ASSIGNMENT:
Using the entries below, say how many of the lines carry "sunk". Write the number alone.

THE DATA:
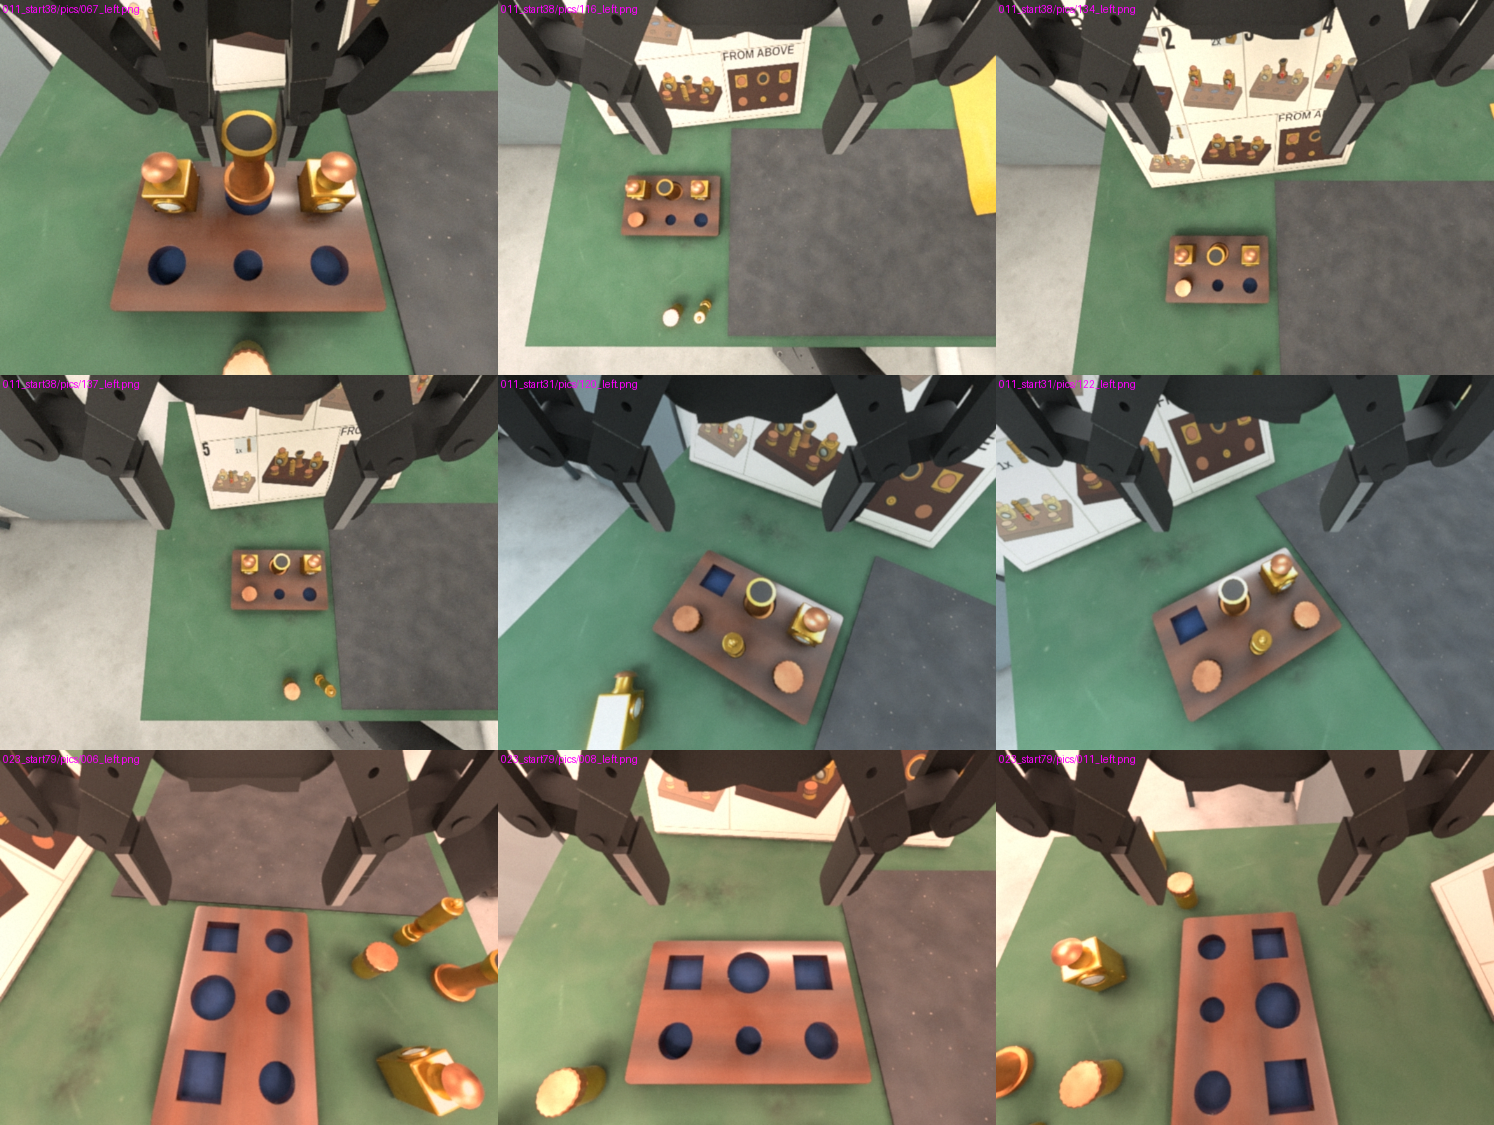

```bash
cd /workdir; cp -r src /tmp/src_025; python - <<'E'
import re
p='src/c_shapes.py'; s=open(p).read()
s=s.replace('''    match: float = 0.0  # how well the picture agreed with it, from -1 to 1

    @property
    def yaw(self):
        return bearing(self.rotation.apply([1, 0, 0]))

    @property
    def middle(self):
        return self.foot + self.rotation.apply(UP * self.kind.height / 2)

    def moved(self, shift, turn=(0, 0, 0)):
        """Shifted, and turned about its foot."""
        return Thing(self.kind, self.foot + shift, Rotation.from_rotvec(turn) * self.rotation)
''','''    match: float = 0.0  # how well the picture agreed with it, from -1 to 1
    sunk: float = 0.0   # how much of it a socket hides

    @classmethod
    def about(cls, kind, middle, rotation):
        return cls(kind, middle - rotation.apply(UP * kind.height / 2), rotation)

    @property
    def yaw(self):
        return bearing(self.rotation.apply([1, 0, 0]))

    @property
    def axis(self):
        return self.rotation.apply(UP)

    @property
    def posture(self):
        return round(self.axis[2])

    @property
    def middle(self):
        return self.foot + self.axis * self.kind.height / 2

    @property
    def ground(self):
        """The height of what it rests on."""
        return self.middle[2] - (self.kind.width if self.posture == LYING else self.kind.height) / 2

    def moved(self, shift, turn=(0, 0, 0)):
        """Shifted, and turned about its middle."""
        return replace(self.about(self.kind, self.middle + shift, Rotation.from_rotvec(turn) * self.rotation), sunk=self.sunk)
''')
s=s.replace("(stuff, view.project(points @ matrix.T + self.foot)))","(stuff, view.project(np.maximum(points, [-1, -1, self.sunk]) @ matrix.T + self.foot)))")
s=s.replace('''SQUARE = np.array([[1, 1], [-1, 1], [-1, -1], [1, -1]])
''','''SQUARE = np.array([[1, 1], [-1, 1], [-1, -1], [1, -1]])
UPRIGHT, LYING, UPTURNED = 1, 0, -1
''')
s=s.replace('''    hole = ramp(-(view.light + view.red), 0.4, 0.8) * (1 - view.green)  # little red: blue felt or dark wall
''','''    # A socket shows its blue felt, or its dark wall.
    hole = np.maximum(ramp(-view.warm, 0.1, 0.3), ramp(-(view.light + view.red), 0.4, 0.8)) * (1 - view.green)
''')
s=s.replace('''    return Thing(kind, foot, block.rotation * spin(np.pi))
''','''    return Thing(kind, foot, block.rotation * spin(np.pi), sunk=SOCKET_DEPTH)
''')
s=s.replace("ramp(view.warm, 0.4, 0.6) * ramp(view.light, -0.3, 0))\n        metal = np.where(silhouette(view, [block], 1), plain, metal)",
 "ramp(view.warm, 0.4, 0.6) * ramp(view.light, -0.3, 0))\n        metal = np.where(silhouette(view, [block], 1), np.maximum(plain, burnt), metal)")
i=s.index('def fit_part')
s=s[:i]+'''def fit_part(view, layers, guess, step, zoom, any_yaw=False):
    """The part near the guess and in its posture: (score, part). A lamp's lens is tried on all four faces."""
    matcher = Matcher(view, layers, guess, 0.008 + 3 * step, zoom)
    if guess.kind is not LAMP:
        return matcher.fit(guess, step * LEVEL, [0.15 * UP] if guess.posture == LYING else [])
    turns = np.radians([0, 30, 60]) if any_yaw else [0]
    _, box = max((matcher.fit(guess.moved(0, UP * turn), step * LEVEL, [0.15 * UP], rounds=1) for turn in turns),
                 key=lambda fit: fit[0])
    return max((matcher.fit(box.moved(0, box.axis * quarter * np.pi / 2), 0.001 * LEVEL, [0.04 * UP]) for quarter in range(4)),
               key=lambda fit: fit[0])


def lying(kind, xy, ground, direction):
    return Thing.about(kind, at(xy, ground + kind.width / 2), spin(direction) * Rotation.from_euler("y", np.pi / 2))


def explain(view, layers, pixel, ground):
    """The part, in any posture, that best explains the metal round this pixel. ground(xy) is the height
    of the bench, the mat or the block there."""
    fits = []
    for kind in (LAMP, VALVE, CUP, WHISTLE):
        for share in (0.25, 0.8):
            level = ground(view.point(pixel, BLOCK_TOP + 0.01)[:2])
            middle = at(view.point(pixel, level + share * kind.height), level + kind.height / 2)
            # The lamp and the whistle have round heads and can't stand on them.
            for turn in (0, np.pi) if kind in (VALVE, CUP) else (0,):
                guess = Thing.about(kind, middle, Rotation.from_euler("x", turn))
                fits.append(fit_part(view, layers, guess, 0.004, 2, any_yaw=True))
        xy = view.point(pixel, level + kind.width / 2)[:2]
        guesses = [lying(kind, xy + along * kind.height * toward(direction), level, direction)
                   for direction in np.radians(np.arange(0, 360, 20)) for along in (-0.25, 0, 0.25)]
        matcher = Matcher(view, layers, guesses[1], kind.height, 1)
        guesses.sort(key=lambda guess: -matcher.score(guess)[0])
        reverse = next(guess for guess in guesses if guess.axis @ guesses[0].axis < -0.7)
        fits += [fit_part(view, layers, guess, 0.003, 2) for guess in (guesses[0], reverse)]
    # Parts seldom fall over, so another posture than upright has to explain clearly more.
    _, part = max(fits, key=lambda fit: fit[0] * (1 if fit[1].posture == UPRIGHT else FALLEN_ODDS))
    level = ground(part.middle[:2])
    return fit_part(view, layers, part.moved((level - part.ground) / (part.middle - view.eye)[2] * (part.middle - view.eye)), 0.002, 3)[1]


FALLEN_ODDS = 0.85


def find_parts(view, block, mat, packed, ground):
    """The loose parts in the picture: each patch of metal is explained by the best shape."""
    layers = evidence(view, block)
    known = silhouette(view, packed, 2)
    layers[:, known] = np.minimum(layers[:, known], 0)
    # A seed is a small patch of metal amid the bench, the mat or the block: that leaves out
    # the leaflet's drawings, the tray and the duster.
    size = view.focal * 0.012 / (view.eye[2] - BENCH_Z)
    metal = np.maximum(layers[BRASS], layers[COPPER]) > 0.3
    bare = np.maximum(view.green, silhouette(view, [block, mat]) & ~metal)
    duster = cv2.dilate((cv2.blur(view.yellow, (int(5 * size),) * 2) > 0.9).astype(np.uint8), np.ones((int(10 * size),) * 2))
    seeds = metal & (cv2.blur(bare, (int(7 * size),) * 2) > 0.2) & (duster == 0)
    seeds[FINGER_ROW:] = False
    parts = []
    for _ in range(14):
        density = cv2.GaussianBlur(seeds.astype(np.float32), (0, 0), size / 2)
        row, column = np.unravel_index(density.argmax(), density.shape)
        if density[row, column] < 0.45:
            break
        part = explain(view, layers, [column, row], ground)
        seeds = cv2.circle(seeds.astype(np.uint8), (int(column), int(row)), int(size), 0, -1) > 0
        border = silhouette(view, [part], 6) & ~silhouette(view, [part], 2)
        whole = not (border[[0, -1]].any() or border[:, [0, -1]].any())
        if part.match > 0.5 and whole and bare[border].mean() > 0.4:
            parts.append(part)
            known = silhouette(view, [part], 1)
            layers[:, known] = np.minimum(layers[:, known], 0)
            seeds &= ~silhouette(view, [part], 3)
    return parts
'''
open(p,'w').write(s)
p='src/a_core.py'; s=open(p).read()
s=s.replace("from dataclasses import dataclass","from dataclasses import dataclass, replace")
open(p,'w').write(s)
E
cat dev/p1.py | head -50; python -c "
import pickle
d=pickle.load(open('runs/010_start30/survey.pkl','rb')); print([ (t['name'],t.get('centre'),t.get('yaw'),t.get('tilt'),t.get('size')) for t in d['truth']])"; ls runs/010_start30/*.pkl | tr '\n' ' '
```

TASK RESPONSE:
4